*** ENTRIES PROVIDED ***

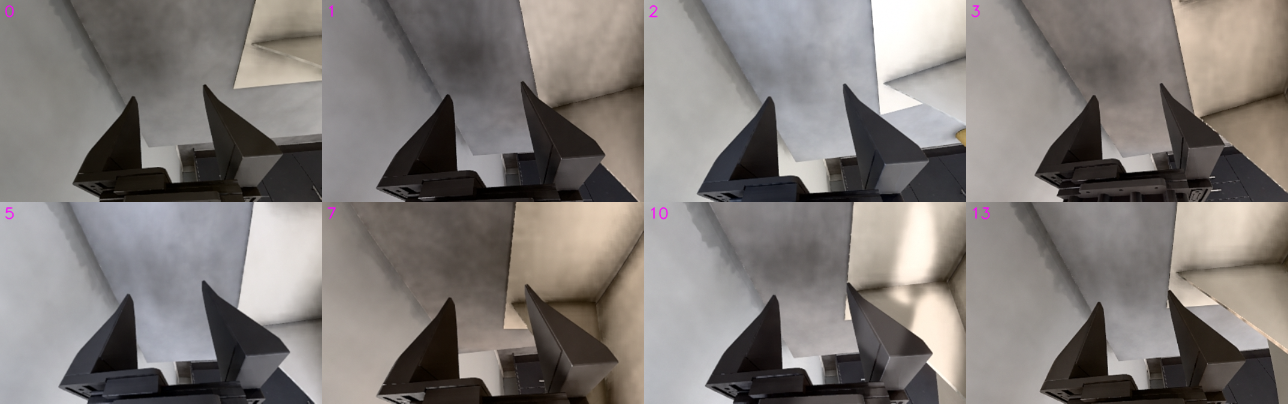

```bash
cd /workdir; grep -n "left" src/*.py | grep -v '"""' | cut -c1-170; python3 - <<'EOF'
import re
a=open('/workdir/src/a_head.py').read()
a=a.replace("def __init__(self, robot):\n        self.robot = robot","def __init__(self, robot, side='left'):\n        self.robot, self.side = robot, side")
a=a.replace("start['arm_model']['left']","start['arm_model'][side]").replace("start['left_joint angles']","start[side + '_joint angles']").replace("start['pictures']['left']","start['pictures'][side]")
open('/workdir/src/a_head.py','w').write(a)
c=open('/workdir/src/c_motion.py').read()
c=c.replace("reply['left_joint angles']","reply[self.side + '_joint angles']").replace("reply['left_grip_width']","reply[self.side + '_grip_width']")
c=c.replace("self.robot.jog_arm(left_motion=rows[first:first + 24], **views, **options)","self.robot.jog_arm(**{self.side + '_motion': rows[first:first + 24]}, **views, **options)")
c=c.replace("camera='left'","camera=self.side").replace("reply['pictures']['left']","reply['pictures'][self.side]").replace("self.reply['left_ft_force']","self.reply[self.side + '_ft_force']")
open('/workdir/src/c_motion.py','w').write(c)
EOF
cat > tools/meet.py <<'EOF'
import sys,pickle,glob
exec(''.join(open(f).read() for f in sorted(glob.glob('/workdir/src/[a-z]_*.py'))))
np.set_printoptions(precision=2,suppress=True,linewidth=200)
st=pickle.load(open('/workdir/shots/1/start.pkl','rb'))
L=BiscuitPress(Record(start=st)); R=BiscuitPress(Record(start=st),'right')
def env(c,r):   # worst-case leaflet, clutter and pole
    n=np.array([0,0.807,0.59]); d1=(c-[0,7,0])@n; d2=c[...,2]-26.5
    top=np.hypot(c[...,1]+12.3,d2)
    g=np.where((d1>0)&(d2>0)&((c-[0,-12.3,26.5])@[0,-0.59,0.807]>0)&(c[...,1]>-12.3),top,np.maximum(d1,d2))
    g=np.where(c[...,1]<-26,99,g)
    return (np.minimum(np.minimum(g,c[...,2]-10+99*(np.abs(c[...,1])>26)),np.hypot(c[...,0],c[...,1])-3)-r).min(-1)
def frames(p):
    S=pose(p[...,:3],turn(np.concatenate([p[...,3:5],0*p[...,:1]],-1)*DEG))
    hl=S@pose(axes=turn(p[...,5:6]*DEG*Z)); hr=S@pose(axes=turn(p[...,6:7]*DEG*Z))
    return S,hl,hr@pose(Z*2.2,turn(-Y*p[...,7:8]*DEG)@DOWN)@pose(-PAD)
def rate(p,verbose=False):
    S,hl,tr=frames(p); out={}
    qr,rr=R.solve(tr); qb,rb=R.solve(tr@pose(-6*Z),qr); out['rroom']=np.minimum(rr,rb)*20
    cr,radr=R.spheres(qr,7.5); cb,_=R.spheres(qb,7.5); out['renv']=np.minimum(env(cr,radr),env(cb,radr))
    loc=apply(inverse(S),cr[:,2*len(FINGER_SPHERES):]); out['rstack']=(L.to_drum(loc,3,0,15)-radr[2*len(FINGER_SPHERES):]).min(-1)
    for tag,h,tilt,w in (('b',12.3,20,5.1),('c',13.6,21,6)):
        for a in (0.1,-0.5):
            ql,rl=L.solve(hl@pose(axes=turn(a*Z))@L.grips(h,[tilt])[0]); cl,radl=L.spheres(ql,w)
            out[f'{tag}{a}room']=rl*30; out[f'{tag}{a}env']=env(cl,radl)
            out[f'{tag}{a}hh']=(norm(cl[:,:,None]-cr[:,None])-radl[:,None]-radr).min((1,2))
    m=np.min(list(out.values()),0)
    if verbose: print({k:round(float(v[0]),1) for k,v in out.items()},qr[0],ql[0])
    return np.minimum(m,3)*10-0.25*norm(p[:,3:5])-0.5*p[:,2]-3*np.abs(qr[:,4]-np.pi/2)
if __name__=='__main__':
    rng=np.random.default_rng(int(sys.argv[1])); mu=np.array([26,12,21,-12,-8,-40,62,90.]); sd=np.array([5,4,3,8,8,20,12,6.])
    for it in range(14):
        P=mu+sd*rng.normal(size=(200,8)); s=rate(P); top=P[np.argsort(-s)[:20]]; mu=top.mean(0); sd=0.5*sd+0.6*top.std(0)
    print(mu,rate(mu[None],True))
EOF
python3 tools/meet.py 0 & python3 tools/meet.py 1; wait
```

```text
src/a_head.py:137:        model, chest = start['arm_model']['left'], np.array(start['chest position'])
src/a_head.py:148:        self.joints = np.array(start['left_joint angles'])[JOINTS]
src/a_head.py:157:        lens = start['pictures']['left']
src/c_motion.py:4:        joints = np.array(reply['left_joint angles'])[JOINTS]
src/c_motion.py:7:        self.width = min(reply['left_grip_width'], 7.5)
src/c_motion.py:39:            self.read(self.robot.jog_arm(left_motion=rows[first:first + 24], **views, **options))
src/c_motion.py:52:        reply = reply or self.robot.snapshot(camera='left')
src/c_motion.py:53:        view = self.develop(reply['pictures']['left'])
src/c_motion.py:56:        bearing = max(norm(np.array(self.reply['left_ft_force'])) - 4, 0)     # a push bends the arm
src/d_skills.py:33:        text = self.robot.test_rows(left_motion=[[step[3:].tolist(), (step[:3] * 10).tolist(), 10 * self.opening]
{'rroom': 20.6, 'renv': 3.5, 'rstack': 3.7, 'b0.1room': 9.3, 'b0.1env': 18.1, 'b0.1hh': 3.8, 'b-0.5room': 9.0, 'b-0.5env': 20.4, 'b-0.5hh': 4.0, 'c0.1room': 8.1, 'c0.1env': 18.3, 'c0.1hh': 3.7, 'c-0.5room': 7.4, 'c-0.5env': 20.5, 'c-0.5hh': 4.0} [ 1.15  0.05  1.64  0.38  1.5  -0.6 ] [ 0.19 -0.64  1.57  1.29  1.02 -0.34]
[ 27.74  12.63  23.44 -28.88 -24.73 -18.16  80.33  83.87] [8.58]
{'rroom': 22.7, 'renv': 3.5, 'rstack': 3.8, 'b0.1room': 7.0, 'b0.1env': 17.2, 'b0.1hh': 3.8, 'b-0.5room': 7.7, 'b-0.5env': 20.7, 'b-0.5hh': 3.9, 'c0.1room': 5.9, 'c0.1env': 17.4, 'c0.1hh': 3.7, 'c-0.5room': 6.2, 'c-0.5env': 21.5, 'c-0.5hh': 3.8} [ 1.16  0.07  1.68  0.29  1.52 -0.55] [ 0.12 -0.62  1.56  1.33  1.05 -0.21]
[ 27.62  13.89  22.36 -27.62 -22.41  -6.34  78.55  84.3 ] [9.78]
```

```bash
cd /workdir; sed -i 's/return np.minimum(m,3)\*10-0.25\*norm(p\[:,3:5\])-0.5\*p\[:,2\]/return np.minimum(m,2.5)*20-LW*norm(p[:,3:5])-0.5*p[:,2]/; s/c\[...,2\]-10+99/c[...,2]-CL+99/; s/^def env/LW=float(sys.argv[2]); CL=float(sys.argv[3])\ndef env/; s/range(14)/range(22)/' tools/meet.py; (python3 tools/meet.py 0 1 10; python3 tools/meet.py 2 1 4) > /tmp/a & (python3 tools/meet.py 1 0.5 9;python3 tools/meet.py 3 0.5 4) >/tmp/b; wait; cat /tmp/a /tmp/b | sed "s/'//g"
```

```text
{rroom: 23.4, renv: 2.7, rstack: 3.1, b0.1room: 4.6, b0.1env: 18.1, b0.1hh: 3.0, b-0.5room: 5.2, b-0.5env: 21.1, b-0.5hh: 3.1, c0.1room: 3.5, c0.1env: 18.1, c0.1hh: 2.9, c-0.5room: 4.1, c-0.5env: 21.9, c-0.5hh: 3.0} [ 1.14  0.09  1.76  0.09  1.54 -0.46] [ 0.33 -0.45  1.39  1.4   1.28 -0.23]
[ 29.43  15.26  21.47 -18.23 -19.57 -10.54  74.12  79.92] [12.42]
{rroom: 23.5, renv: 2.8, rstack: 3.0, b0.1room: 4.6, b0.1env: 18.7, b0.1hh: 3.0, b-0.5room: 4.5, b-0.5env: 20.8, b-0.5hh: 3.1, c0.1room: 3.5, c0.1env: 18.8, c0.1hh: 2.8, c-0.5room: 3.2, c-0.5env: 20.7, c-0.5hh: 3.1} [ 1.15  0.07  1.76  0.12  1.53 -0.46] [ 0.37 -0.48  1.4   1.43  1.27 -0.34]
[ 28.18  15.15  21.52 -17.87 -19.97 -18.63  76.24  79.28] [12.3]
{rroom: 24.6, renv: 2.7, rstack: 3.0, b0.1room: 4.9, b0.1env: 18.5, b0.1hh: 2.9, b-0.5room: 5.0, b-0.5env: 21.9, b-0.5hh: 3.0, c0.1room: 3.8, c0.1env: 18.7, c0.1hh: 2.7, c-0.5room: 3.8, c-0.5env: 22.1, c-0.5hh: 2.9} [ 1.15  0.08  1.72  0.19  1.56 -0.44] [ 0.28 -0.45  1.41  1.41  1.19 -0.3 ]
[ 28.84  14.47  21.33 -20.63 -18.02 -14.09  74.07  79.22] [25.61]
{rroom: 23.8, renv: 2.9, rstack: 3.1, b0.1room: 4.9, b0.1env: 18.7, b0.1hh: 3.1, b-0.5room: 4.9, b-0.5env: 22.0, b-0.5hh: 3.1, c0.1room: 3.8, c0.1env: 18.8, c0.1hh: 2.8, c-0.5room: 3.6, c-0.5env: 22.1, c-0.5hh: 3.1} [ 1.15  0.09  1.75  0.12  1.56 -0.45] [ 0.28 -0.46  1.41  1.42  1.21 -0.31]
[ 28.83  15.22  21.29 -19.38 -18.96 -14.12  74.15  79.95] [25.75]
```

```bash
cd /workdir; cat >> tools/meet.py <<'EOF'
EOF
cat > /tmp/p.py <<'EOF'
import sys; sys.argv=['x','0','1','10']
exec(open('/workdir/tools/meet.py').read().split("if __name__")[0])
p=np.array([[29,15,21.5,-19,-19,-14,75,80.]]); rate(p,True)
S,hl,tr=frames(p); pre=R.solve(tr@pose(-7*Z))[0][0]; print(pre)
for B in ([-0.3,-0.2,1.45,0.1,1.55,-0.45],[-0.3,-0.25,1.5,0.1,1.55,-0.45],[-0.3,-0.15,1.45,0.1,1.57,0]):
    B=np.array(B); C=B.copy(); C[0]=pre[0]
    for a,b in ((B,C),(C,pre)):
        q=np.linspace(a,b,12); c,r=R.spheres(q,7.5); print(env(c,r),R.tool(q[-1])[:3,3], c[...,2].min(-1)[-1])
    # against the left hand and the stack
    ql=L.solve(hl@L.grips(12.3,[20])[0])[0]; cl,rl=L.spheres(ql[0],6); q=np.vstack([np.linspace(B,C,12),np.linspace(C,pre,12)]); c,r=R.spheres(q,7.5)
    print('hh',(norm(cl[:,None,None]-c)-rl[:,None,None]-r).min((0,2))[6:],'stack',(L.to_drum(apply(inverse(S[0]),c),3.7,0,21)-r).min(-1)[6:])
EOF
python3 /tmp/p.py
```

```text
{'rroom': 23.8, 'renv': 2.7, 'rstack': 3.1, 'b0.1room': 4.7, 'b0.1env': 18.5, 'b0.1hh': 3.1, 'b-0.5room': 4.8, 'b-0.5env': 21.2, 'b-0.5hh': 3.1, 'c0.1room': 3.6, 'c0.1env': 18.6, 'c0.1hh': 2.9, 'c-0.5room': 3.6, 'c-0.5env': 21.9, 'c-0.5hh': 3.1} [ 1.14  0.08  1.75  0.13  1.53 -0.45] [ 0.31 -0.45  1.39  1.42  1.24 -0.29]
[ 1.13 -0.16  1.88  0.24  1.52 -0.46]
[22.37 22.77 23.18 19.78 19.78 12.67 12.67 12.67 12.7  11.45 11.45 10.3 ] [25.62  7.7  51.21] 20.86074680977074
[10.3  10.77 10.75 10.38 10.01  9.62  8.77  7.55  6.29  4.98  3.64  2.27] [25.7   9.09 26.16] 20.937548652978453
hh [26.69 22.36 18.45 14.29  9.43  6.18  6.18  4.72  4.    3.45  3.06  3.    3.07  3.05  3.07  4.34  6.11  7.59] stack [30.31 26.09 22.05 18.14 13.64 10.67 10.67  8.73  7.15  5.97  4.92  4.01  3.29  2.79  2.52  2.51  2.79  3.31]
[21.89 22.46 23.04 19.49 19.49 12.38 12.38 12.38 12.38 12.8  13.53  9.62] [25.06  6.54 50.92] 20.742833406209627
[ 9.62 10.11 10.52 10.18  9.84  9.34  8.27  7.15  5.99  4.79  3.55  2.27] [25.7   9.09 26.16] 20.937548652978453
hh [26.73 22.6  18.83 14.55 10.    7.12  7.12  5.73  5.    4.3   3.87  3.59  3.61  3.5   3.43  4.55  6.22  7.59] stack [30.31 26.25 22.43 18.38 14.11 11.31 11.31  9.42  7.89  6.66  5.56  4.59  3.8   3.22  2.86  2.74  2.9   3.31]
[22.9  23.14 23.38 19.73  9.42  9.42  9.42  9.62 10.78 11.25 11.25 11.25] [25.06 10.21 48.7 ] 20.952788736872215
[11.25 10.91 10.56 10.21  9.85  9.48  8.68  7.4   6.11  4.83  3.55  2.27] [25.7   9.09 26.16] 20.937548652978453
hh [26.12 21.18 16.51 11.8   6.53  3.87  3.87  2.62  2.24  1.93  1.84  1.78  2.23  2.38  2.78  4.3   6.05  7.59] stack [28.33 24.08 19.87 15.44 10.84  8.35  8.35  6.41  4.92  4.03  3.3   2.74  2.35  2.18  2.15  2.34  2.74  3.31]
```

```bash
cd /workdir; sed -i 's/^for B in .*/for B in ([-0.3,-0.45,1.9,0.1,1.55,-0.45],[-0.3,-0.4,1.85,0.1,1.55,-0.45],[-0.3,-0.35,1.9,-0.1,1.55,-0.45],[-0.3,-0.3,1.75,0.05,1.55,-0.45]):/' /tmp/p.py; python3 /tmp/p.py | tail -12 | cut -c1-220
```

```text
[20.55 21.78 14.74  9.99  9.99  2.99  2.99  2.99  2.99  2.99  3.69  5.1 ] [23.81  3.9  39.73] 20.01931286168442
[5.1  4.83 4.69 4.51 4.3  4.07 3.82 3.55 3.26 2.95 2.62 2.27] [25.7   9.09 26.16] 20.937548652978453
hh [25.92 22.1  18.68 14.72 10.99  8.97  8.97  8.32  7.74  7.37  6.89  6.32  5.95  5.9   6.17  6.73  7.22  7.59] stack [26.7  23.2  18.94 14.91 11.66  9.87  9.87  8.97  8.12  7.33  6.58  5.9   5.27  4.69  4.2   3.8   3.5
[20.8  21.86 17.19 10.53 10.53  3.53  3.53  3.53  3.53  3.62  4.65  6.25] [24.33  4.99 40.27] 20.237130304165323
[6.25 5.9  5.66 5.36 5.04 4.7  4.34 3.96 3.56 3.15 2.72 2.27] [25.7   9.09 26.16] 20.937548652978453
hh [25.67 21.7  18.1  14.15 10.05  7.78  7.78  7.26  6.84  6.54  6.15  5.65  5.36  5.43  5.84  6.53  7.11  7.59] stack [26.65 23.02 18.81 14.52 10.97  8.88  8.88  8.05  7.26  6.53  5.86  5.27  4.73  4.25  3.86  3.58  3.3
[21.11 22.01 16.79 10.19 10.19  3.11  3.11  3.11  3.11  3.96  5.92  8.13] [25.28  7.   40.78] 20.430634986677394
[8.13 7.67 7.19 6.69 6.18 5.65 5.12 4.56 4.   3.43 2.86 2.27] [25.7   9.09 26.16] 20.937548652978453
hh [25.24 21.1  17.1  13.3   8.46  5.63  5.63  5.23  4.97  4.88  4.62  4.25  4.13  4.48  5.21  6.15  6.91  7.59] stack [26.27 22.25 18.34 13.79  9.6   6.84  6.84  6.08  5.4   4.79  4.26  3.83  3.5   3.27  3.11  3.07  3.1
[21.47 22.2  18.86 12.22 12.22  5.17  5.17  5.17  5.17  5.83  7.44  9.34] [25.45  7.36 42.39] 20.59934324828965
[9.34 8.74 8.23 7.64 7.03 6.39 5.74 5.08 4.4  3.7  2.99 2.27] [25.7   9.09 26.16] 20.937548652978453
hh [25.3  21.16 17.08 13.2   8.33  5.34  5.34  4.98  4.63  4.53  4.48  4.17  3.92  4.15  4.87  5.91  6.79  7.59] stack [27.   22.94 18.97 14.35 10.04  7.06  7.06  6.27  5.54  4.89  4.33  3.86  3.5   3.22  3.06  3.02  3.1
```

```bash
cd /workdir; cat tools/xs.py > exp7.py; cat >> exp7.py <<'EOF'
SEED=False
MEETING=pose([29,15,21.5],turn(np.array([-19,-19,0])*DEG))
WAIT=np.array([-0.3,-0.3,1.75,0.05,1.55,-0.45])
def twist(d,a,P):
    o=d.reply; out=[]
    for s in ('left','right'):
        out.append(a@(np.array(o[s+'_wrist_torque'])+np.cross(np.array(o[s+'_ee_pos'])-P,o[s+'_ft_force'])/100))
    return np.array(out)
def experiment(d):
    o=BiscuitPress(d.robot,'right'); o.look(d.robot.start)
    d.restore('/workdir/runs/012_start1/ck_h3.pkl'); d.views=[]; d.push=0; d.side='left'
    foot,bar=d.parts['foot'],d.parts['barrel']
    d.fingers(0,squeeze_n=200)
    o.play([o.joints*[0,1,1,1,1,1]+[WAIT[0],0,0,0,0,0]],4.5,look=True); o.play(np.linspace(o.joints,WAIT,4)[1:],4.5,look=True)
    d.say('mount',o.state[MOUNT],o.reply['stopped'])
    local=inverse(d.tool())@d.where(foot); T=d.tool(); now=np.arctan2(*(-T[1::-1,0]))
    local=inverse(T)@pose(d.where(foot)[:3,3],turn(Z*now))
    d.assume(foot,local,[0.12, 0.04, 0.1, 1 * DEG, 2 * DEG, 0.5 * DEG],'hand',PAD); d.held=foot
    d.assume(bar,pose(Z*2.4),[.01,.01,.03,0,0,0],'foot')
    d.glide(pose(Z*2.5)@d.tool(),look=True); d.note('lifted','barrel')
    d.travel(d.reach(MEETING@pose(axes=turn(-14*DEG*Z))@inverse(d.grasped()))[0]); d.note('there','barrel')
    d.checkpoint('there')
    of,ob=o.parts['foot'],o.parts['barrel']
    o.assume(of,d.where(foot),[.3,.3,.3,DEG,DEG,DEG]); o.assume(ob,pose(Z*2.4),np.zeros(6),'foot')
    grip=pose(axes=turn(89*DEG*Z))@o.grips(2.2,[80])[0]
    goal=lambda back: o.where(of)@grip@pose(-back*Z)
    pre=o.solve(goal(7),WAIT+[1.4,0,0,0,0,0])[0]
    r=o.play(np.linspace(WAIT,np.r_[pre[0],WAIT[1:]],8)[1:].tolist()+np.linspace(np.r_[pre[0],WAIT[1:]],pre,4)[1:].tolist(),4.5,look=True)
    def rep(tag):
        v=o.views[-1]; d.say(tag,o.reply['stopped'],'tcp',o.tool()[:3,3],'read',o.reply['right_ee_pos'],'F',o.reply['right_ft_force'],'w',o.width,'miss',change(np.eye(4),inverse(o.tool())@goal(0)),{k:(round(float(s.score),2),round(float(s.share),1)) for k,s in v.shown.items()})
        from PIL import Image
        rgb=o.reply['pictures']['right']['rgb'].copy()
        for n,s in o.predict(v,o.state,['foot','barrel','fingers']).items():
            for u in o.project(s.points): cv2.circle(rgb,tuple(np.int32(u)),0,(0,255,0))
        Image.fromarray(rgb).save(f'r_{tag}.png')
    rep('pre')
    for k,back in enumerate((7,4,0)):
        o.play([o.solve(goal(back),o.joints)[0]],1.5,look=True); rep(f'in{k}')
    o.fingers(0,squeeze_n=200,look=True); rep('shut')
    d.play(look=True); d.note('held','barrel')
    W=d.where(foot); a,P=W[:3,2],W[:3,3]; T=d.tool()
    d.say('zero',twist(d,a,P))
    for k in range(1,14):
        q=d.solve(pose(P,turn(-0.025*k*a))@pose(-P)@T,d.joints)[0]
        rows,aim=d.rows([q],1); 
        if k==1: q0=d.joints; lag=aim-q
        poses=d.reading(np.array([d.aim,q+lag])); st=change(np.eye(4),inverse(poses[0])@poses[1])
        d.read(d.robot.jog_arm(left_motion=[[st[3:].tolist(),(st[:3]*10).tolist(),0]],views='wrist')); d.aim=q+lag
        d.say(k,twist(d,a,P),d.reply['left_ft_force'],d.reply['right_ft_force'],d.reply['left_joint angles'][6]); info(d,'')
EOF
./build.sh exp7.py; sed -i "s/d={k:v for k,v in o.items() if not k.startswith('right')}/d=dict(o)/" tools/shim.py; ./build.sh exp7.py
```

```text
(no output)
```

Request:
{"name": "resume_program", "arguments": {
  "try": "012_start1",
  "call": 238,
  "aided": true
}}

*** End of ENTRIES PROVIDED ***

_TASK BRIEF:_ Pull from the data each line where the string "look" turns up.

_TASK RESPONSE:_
    o=BiscuitPress(d.robot,'right'); o.look(d.robot.start)
    o.play([o.joints*[0,1,1,1,1,1]+[WAIT[0],0,0,0,0,0]],4.5,look=True); o.play(np.linspace(o.joints,WAIT,4)[1:],4.5,look=True)
    d.glide(pose(Z*2.5)@d.tool(),look=True); d.note('lifted','barrel')
    r=o.play(np.linspace(WAIT,np.r_[pre[0],WAIT[1:]],8)[1:].tolist()+np.linspace(np.r_[pre[0],WAIT[1:]],pre,4)[1:].tolist(),4.5,look=True)
        o.play([o.solve(goal(back),o.joints)[0]],1.5,look=True); rep(f'in{k}')
    o.fingers(0,squeeze_n=200,look=True); rep('shut')
    d.play(look=True); d.note('held','barrel')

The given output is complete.